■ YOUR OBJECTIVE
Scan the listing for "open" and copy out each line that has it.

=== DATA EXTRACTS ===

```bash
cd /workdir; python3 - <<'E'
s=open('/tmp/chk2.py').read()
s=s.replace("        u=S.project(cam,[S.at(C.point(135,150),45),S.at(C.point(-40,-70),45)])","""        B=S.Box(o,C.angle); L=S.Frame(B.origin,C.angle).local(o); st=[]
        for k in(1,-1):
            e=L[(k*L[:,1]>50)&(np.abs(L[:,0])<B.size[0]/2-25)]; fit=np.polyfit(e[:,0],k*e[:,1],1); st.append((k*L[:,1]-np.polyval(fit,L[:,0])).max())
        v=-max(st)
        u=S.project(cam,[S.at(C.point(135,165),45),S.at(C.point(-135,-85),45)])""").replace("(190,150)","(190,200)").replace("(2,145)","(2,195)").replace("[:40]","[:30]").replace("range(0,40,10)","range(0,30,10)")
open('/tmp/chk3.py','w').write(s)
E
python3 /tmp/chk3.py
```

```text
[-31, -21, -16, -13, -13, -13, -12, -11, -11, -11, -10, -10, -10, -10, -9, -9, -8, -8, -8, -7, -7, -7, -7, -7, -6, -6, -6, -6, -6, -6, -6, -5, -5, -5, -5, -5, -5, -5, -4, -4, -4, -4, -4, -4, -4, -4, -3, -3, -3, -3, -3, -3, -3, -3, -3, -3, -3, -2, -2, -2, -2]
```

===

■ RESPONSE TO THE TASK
s=open('/tmp/chk2.py').read()
open('/tmp/chk3.py','w').write(s)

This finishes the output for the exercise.